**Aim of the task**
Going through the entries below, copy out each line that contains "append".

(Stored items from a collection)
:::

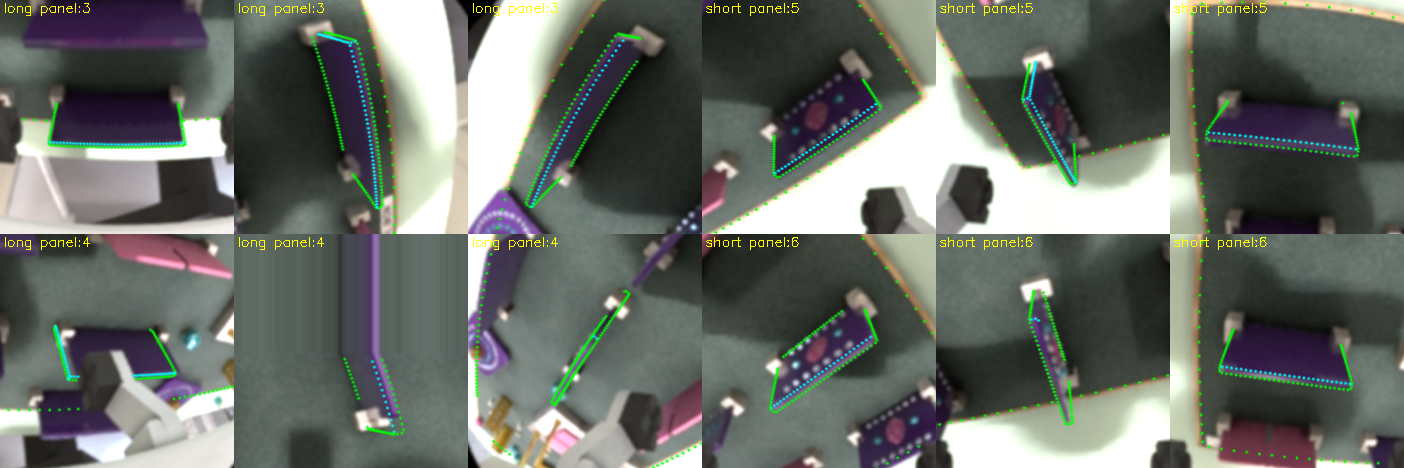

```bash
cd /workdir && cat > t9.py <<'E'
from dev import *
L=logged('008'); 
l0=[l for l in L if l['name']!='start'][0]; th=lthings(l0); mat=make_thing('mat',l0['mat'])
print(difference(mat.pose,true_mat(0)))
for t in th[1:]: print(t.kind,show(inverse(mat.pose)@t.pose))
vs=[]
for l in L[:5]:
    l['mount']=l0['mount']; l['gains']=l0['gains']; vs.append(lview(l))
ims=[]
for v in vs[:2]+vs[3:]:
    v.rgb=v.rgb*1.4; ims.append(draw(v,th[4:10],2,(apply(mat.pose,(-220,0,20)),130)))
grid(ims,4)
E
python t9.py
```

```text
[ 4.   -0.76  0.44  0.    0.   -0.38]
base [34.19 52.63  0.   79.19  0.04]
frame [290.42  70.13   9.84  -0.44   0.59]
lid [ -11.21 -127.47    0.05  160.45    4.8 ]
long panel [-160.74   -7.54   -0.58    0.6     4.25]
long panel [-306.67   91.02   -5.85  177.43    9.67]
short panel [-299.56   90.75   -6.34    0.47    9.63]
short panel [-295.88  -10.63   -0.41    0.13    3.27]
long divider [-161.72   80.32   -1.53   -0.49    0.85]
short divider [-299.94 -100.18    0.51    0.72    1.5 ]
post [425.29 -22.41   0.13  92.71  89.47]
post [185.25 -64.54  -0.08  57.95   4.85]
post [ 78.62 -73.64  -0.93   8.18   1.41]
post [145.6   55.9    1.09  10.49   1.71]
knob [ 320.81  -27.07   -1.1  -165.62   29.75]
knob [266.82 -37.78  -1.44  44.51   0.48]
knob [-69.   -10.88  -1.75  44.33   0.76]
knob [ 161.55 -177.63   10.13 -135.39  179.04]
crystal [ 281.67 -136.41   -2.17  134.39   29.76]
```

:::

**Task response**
    l['mount']=l0['mount']; l['gains']=l0['gains']; vs.append(lview(l))
    v.rgb=v.rgb*1.4; ims.append(draw(v,th[4:10],2,(apply(mat.pose,(-220,0,20)),130)))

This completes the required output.